Go Back

Vegan Gluten-Free Chia Pudding with Berries

Emily Carter
A creamy, nutrient-packed pudding loaded with fresh berries and a hint of natural sweetness—all without dairy, gluten, or regrets.
Prep Time 5 minutes
Total Time 5 minutes
Servings 2 servings
Calories 180 kcal

Ingredients
  

  • ¼ cup chia seeds
  • 1 cup almond milk or any plant-based milk
  • 1 tablespoon maple syrup or agave nectar
  • ½ teaspoon vanilla extract
  • Pinch of salt
  • ½ cup mixed berries strawberries, blueberries, raspberries, or whatever’s in your fridge
  • 1 tablespoon crushed nuts or shredded coconut optional topping

Instructions
 

Step 1: Mix the Base

  • Combine chia seeds, almond milk, maple syrup, vanilla, and salt in a bowl.
  • Whisk well to prevent clumps.

Step 2: Let It Thicken

  • Cover and refrigerate for at least 4 hours, or overnight for best results.
  • Stir after 30 minutes to ensure even absorption.

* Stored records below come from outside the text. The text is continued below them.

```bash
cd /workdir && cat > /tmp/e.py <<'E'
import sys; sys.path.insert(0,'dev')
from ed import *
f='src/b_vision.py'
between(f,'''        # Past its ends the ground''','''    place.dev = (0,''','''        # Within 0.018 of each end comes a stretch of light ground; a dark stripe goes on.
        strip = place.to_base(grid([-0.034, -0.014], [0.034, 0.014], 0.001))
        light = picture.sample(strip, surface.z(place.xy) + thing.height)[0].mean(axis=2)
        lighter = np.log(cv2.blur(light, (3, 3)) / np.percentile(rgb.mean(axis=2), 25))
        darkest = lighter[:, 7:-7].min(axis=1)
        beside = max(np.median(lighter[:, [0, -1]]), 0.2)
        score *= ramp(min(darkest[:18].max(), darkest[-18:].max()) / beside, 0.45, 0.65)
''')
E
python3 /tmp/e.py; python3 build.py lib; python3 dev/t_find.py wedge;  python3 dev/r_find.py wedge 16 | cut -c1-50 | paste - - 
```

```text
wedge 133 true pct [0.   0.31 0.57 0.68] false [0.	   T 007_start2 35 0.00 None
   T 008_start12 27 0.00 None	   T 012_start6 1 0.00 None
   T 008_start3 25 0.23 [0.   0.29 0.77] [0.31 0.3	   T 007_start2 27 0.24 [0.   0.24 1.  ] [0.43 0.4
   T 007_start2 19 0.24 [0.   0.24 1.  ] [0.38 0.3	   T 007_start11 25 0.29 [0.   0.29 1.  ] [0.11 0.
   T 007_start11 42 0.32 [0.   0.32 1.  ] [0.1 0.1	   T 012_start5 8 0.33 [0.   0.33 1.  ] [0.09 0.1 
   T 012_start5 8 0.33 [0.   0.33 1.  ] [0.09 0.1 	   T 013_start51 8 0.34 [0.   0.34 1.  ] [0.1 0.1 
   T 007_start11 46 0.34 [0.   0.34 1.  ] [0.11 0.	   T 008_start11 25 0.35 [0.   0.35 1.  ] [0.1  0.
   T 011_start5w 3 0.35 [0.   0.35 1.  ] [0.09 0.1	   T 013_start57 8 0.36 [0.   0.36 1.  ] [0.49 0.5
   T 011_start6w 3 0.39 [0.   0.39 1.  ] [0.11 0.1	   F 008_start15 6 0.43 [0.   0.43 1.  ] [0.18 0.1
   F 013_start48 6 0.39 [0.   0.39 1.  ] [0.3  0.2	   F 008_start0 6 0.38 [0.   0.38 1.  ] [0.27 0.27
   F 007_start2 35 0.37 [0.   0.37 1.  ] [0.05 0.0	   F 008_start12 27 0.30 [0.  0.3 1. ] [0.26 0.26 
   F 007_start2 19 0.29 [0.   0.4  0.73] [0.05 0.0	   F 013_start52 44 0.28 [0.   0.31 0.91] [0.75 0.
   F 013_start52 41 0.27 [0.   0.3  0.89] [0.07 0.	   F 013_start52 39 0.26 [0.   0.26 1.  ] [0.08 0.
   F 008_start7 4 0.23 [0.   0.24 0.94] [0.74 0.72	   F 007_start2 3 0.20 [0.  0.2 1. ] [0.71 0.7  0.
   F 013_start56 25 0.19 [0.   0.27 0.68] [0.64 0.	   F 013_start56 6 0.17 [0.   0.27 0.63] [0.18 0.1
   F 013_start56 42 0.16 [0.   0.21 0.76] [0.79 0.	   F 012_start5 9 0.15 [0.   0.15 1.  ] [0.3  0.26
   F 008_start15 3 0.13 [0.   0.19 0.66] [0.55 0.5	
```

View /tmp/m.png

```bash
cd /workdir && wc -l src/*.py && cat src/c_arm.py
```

Step 3: Add the Berries & Toppings

  • Once thickened, stir and divide between serving bowls.
  • Top with fresh berries and optional crushed nuts or coconut.

Notes

Nutritional Information (Per Serving)

  • Calories: ~180
  • Total Fat: 9g
  • Saturated Fat: 1g
  • Carbohydrates: 20g
  • Fiber: 9g
  • Protein: 5g

Extra Tips for the Best Chia Pudding

  • Use coconut milk for a richer, creamier texture.
  • Blend the pudding for a smooth, mousse-like consistency.
  • Swap maple syrup for mashed banana or date paste for natural sweetness.
  • Sprinkle cinnamon or cacao powder for extra flavor.
This vegan gluten-free chia pudding with berries is easy, healthy, and dangerously addictive. Go ahead, call it breakfast, dessert, or your new favorite snack!